Industrialized countries neither had sufficient experience nor appropriate technologies to build on in developing countries. Rather, this experience was identified in India and China and transmitted by a South-North-South transfer. The term 'appropriate technology' seemed justified by the fact that this technology was adapted to the respective local conditions during a 'learning-with-developing-countries' process.

A number of biogas dissemination programs involving German Technical Cooperation (GTZ) were launched in Bolivia, Colombia, Nicaragua, the Caribbean (see Belize and Jamaica), Tanzania, Kenya, Burundi, Morocco and Thailand. Initially, biogas and anaerobic technology focused on small scale farmers. At a later stage, larger farms as well as waste treatment issues increasingly became the focus of biogas technology.

These activities have resulted in a number of positive spin-off effects in the partner countries, in Germany, Europe and international development cooperation. Like in other fields of appropriate technology (AT) promotion, environmental protection, energy provision and the support to private enterprise development are increasingly seen as inseparable elements of sustainable (technology) development.

Outlook

Today, the highest degree of market maturity can be found in the area of municipal sludge treatment, industrial wastewater purification and treatment of agricultural wastes. The use of the technology in municipal wastewater treatment is currently experiencing an upswing in Asia (India in particular) and Latin America. Anaerobic treatment of municipal organic waste is experiencing a boom in Northern Europe. Agricultural biogas plants in developing countries are usually promoted on a large scale in connection with energy and environmental issues, and are installed particularly where water pollution through liquid manure from agriculture is most severe.
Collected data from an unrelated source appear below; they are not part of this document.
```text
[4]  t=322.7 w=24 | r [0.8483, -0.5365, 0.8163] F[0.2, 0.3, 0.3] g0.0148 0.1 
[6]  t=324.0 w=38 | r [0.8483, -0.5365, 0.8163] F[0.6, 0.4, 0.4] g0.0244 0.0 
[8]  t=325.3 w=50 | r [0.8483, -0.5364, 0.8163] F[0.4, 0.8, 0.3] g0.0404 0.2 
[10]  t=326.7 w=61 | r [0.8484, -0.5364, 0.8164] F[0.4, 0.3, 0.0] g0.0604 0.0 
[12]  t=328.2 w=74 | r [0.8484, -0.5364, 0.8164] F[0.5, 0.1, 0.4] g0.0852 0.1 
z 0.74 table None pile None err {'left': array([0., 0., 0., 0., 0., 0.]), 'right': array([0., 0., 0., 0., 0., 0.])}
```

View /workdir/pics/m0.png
The increasing emission of greenhouse gases, increasing water consumption and water pollution, declining soil fertility, unsatisfactory waste management and the growing rate of deforestation must be seen as parts of the unsustainable resource use systems that prevail worldwide. Biogas technology is one of the important hardware components in a chain of measures to counteract the above problems. GATE/ISAT is committed to play a lead role in networking and information exchange to ensure that the potential of biogas technology is recognized and made optimal use of.